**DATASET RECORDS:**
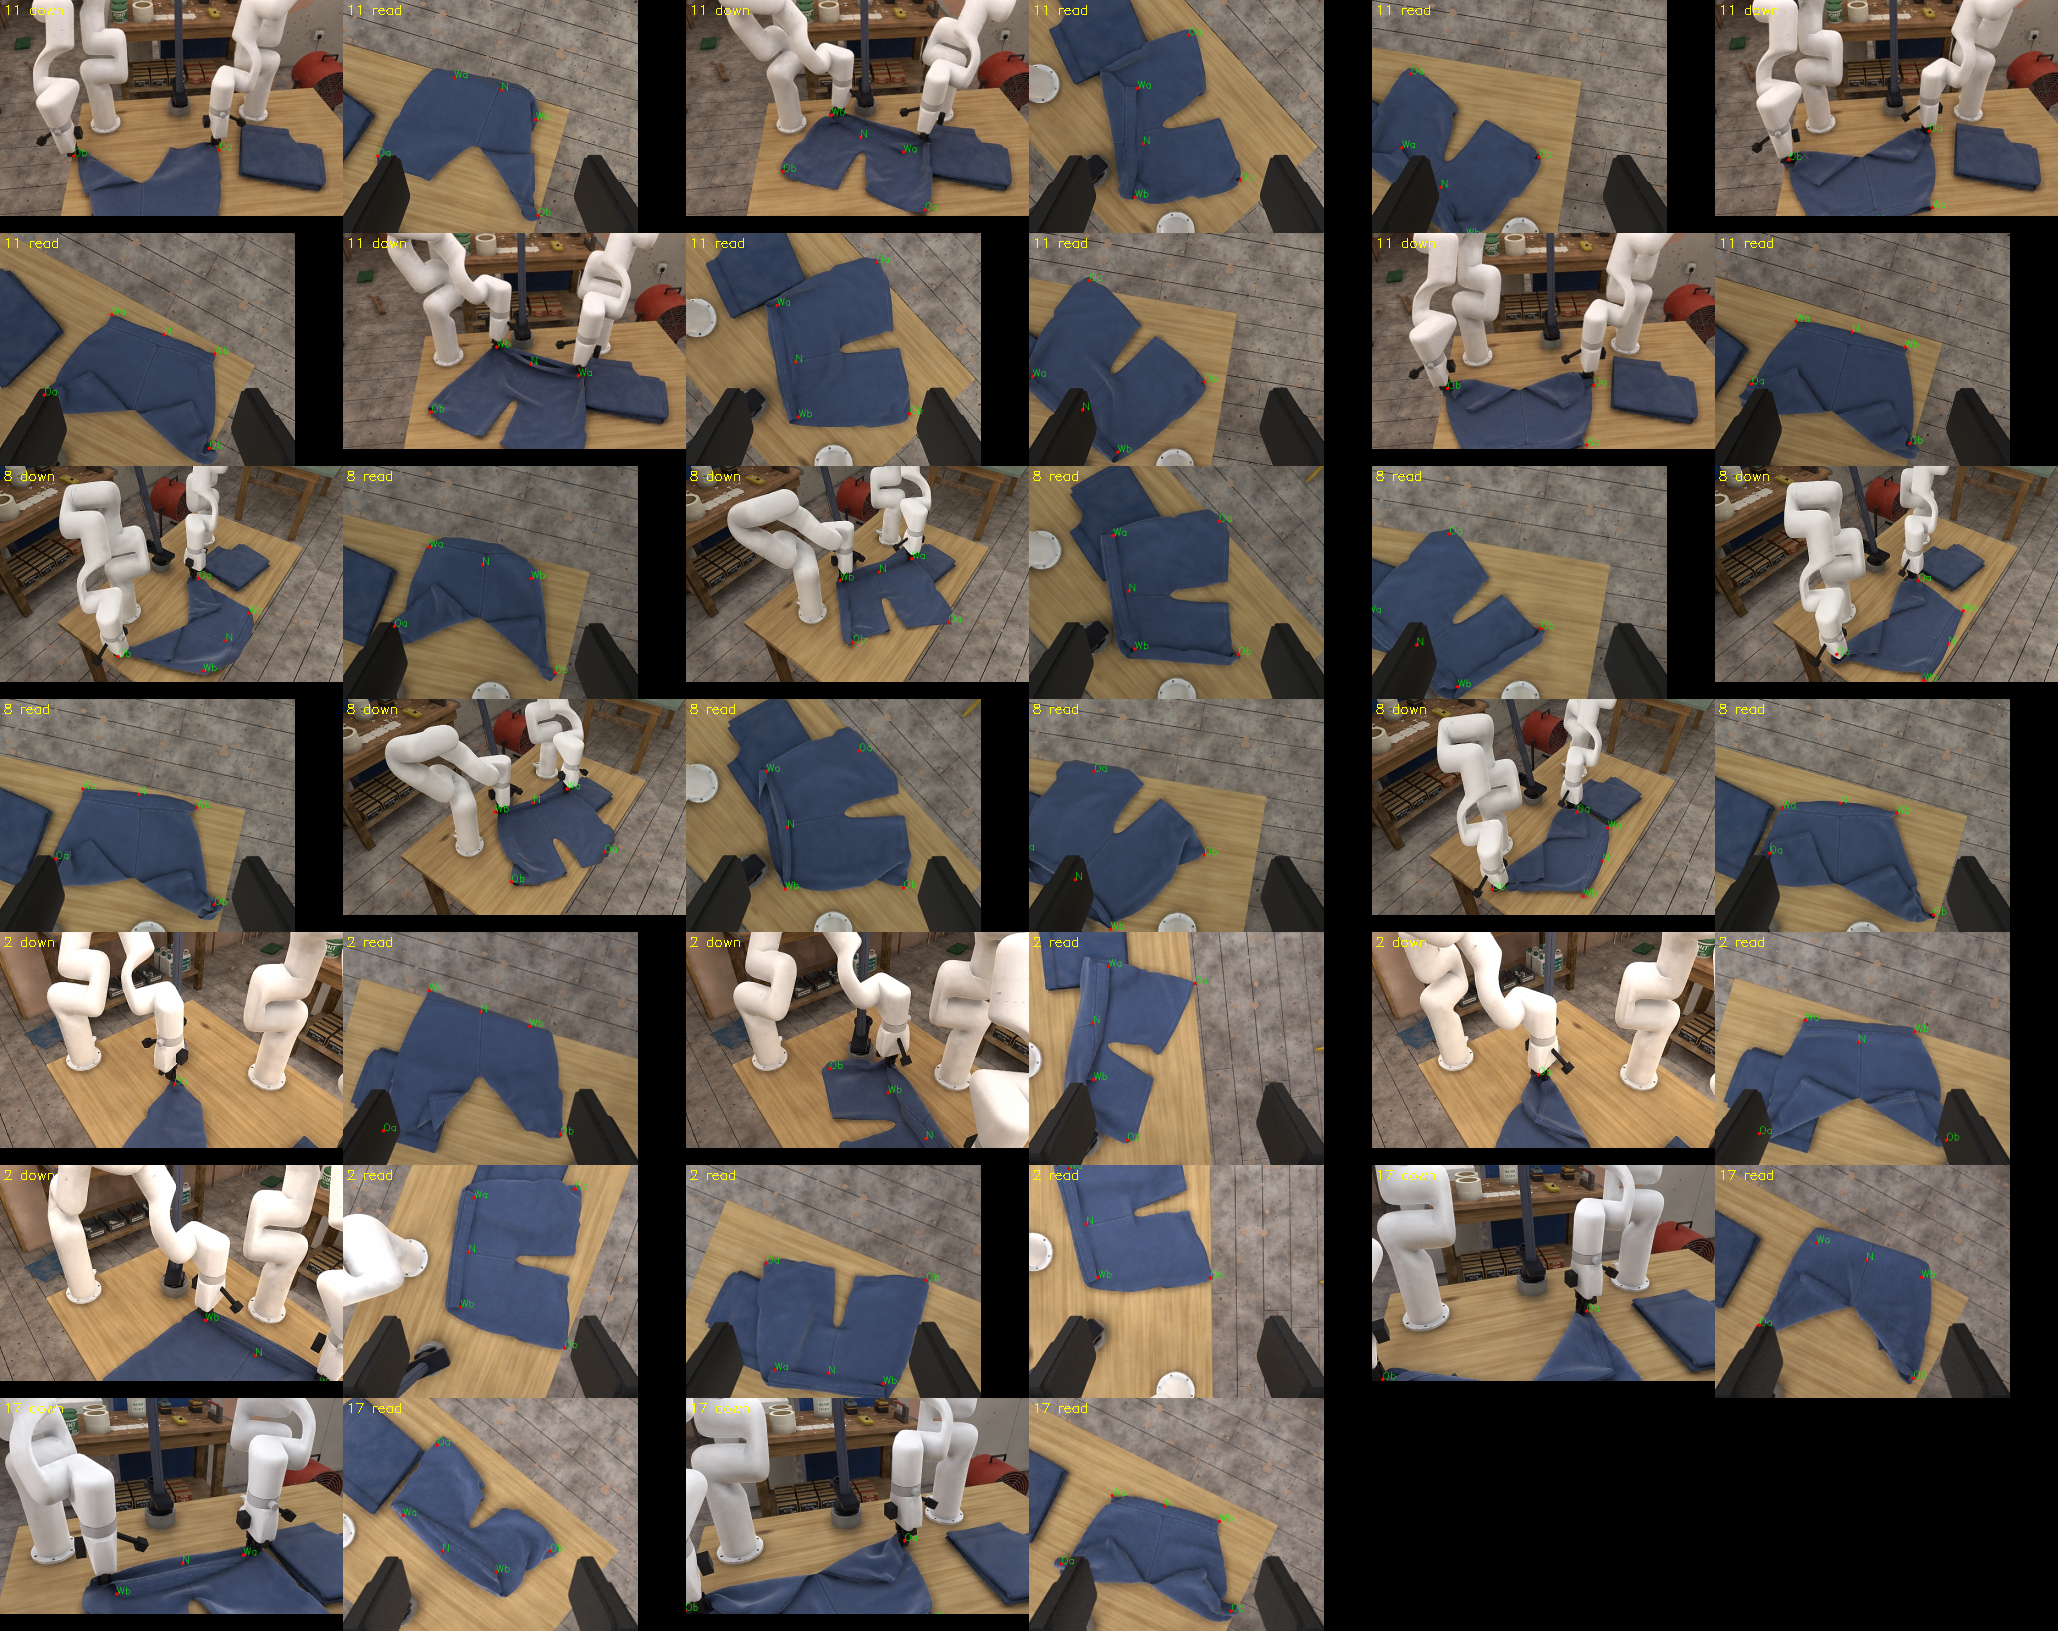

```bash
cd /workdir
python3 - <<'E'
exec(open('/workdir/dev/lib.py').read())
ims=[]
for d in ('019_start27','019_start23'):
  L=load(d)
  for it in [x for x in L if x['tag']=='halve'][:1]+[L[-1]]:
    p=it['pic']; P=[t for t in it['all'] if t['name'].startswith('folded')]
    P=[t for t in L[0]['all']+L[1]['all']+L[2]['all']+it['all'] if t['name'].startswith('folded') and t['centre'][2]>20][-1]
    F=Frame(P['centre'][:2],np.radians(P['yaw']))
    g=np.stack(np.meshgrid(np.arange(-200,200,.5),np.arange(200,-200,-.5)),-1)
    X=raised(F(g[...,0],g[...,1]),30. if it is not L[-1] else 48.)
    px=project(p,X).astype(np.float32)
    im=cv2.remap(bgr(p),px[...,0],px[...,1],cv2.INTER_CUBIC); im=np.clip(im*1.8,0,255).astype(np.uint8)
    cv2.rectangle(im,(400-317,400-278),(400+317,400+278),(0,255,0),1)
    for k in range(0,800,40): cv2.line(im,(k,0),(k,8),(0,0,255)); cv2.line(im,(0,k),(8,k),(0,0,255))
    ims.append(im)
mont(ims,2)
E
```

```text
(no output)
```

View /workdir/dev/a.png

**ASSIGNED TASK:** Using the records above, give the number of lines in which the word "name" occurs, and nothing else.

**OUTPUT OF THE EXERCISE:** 2